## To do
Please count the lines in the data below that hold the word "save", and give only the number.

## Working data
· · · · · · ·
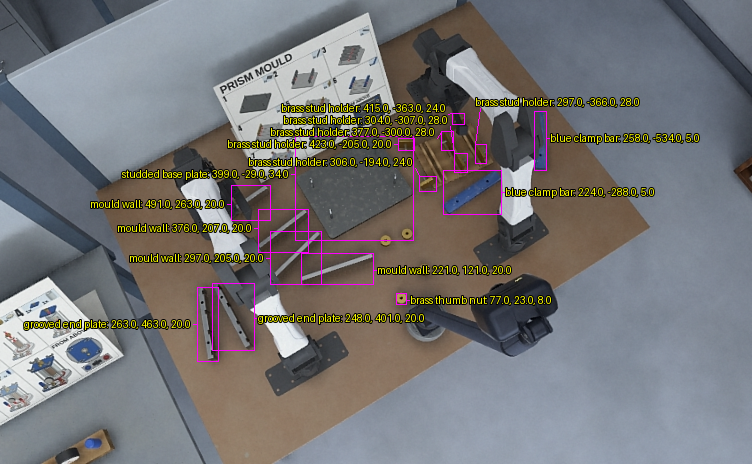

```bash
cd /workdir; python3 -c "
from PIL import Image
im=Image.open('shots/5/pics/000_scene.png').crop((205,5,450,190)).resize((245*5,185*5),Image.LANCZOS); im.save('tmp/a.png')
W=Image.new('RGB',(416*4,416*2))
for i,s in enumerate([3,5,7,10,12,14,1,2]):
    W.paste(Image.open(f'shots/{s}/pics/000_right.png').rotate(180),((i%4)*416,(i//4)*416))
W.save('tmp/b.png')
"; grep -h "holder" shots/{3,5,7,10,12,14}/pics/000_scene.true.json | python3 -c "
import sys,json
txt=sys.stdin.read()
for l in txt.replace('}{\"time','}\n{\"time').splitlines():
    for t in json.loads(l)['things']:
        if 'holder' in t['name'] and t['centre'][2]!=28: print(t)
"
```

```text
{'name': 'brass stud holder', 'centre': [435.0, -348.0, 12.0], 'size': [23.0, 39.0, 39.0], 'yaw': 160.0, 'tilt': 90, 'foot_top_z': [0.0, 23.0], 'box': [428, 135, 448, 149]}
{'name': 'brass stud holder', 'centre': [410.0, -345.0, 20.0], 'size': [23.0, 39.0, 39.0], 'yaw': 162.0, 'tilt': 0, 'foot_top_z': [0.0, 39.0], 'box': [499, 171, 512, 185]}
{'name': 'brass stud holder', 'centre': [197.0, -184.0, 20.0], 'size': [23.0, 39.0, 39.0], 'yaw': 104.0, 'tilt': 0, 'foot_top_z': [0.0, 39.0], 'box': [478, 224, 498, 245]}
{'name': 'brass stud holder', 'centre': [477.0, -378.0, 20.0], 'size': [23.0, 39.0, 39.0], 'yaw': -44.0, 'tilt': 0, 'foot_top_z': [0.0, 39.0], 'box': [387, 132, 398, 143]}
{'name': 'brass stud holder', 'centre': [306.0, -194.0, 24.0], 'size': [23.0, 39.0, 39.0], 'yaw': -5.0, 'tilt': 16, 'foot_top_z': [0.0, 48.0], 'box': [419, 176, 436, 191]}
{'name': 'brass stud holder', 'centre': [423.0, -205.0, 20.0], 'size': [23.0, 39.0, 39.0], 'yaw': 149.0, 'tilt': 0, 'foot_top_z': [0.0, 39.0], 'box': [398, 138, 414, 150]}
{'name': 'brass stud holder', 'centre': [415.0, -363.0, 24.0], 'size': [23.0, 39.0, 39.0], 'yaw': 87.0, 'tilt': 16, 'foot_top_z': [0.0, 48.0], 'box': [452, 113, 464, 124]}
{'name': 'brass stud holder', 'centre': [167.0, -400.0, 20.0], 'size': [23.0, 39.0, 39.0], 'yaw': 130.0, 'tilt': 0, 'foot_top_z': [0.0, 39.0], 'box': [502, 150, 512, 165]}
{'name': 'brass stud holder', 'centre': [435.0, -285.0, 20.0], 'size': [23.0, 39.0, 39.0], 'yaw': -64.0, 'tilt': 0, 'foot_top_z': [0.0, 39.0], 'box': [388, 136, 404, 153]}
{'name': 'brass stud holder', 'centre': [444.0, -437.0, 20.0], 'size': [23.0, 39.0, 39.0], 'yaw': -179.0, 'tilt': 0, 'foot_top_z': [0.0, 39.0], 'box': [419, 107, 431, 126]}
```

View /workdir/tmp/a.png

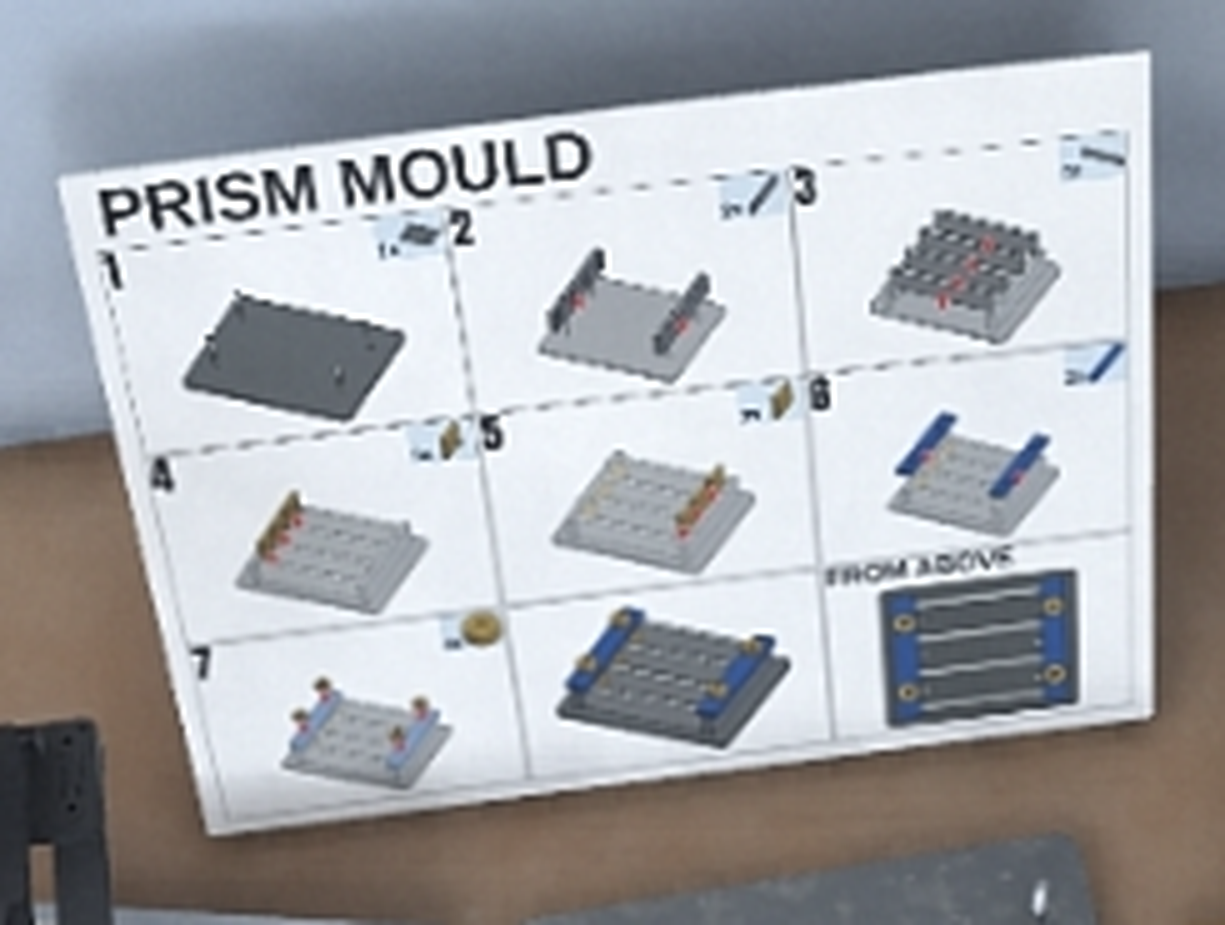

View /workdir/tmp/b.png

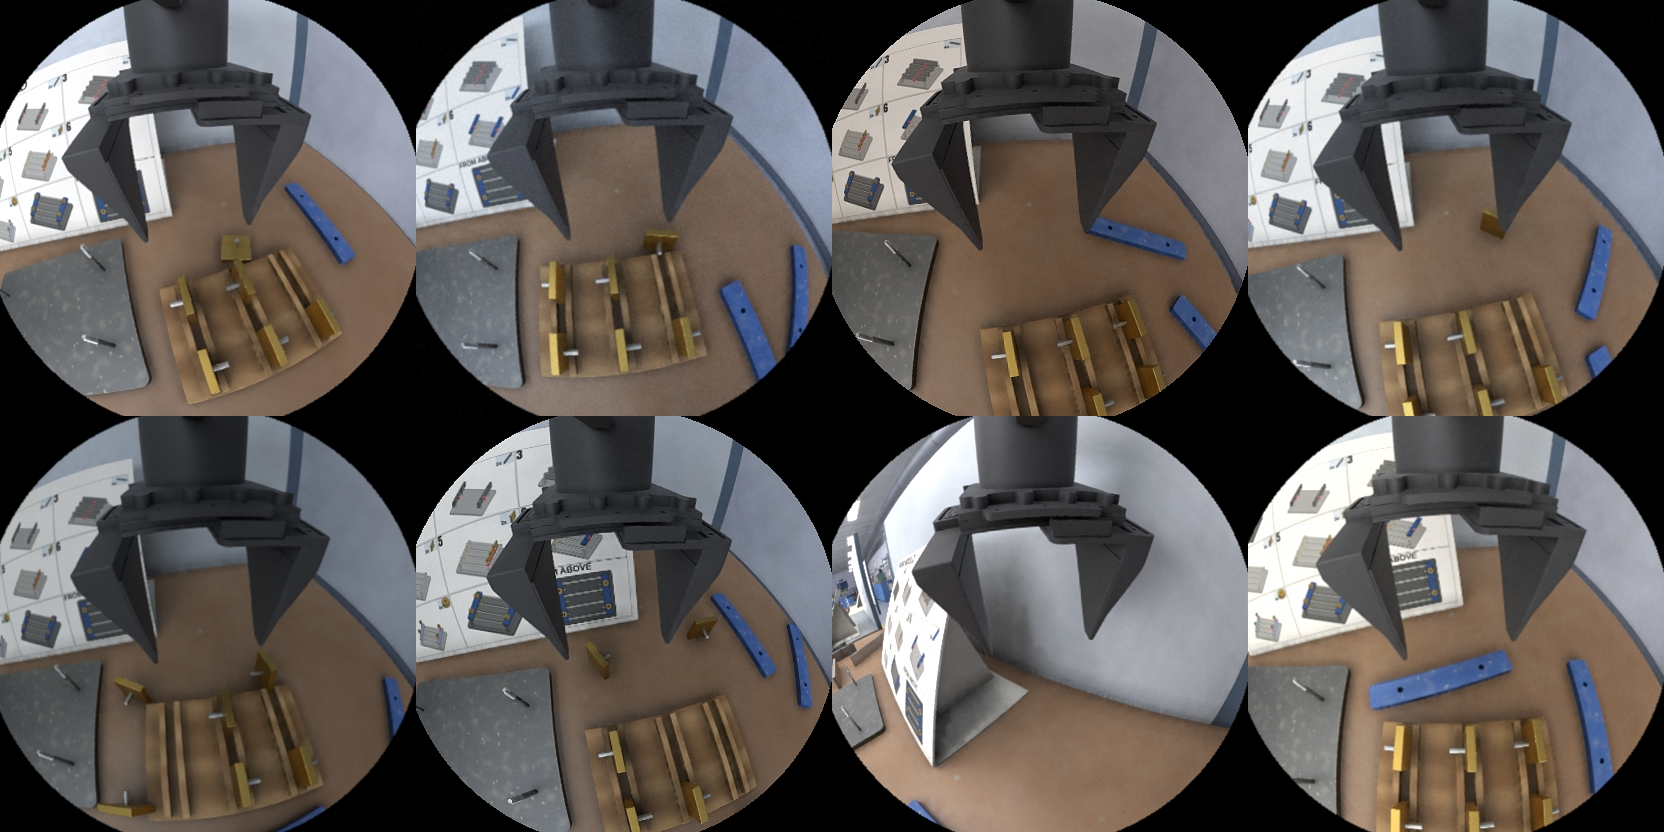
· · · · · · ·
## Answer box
2